OSHA's Guidance on Protecting Workers from Zika Virus

December 14, 2016

Zika virus is primarily spread through bites from infected mosquitoes. Mosquitoes can become infected when they bite infected persons and can then spread Zika to other people they subsequently bite. There have been more than 100 locally transmitted cases of Zika in Florida since the end of July 2016,1 and all US states, with the exception of Alaska, have had travel-associated cases of Zika. Outdoor workers may be at the greatest risk of occupational exposure to Zika. As a result, OSHA has issued guidance to employers in order to help protect workers.2

OSHA recommends that employers train workers about their risks of exposure to Zika through mosquito bites and direct contact with infectious blood and other bodily fluids and how to protect themselves. Employers should also provide information about Zika virus infection, including modes of transmission and possible links to birth defects, to workers who are pregnant or may become pregnant or whose sexual partners are or may become pregnant.

Infection and Transmission

During the first week of infection, Zika can be detected in the blood and is capable of being spread from an infected person to a mosquito that feeds on that person.  Infected mosquitoes can then spread the virus to other people through bites.  In some instances, having direct contact with infectious blood or other bodily fluids (such as through sexual transmission) of an infected person may result in transmission of the virus.  Zika can also be spread from a pregnant woman to her fetus and has been linked to a serious birth defect of the brain called microcephaly in babies of mothers who had Zika while pregnant.

OSHA has communicated the below recommendations through their article Interim Guidance for Protecting Workers from Occupational Exposure to Zika Virus.

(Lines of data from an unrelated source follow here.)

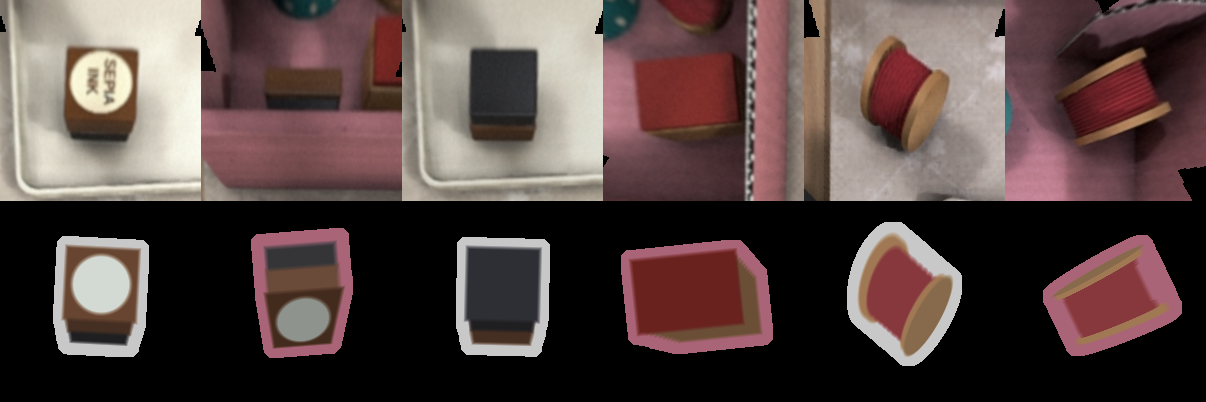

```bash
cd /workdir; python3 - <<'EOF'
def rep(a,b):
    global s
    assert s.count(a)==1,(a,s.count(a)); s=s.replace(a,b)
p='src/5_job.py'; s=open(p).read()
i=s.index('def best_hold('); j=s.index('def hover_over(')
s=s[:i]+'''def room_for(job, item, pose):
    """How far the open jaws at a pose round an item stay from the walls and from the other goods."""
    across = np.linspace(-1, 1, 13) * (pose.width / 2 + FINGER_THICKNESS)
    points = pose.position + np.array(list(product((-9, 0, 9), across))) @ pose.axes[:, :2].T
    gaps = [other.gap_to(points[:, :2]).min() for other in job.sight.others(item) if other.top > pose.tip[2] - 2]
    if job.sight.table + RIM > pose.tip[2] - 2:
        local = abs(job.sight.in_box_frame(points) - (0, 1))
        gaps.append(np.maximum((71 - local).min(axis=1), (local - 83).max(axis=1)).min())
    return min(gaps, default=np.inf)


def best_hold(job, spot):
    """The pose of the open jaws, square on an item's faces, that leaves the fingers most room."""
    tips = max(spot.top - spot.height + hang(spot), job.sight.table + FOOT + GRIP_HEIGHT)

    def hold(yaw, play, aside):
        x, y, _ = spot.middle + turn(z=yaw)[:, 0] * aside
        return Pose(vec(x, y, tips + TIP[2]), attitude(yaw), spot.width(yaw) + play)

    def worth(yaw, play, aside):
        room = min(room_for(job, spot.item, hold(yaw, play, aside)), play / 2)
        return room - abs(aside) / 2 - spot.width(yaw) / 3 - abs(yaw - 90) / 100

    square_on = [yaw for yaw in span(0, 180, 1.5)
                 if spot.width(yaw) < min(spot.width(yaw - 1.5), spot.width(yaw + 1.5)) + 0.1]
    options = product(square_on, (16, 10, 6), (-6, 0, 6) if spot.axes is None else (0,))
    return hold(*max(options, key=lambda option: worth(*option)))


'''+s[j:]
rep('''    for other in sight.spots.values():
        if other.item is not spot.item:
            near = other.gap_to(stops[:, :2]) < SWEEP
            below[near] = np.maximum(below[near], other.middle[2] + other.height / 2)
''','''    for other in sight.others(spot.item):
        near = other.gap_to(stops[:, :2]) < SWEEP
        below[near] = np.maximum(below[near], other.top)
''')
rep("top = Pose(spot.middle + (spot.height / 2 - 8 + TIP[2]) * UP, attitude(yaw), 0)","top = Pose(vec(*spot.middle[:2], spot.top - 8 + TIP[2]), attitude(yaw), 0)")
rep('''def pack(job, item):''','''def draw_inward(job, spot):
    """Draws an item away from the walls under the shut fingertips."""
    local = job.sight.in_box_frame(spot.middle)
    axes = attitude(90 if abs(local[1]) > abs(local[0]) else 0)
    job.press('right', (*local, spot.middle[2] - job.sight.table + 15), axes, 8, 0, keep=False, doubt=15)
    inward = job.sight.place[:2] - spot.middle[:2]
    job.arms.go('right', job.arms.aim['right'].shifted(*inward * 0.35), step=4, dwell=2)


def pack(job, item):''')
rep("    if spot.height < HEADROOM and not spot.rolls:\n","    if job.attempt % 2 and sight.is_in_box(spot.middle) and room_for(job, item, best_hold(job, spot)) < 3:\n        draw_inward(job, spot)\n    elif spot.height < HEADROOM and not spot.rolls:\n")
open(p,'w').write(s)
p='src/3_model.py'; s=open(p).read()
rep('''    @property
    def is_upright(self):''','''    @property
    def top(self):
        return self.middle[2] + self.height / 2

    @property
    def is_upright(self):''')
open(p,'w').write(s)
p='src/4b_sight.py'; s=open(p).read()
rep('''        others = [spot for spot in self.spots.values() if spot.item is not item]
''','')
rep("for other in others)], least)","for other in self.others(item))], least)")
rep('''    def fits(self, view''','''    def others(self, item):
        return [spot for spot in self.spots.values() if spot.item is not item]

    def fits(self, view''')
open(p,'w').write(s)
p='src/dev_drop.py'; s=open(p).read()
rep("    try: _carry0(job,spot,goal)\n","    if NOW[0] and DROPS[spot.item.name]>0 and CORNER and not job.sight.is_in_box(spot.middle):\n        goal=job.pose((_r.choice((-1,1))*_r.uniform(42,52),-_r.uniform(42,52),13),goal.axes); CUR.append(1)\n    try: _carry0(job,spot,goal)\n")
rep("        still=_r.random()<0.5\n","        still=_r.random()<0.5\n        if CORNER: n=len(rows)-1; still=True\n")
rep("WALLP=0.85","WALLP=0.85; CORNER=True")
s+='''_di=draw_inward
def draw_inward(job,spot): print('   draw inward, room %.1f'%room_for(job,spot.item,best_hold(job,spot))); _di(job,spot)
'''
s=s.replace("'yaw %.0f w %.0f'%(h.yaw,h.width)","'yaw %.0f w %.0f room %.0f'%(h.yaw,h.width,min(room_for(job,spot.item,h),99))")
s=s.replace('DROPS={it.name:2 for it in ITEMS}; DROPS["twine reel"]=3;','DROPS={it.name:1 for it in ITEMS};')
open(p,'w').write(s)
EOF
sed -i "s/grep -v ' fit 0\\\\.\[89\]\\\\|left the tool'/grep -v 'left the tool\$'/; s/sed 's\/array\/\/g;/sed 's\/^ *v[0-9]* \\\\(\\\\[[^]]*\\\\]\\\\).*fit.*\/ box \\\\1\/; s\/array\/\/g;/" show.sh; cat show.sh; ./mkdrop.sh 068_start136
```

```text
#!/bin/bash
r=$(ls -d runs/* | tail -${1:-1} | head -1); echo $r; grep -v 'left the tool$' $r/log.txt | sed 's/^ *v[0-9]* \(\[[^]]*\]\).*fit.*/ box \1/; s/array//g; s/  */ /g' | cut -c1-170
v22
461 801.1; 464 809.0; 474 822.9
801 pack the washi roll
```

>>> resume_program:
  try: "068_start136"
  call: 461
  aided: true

OSHA Recommended Employer and Employee Actions

  • Employers should ensure that supervisors and all potentially exposed workers are aware of the symptoms of Zika, which include fever, rash, muscle or joint pain, headache (especially with pain behind the eyes), and pink or red eyes.
  • Employers should provide insect repellents and encourage their use.
  • Employers should provide workers with, and encourage them to wear, clothing that covers their hands, arms, legs, and other exposed skin.  In warm weather, workers should consider wearing lightweight, loose-fitting clothing and/or hats with mosquito netting to protect the face and neck.
  • Employers and employees should get rid of sources of standing water (e.g., tires, buckets, cans, bottles, barrels) whenever possible to reduce or eliminate mosquito breeding areas.
  • If requested by a worker, employers should consider reassigning anyone who indicates she is or may become pregnant, or who is male and has a sexual partner who is or may become pregnant, to indoor tasks to reduce their risk of mosquito bites.
  • Employers should train workers to seek medical evaluation if they develop symptoms of Zika.
  • Employers should consider options for granting sick leave during the infectious period, which is typically during the first week of illness. During this time, infected workers should protect themselves and others from mosquito bites.

OSHA Guidance on Use of Insect Repellents

  • Always follow label precautions when using insect repellent.
  • Use insect repellent containing an EPA-registered active ingredient. Research suggests that repellents containing DEET or picaridin typically provide longer-lasting protection than other products, and oil of lemon eucalyptus provides longer-lasting protection than other plant-based repellents.  Permethrin is another long-lasting repellent that is intended for application to clothing and gear, but not directly to skin.
  • Choose a repellent that provides protection for the amount of time that the worker will be outdoors. In general, the more active ingredient (higher concentration) a repellent contains, the longer it will protect against mosquito bites. Studies suggest that concentrations of DEET above approximately 50 percent do not offer a marked increase in protection time against mosquitoes; DEET efficacy tends to plateau at a concentration of approximately 50 percent.
  • Do NOT spray aerosol or pump products in enclosed areas.
  • Do NOT spray insect repellent on skin that is under clothing.

See Debra Goldschmidt, Hurricane Matthew could help Zika fight, CNN (last updated Oct. 8, 2016).
Interim Guidance for Protecting Workers from Occupational Exposure to Zika Virus, OCCUPATIONAL SAFETY AND HEALTH ADMINISTRATION (last visited Oct. 11, 2016).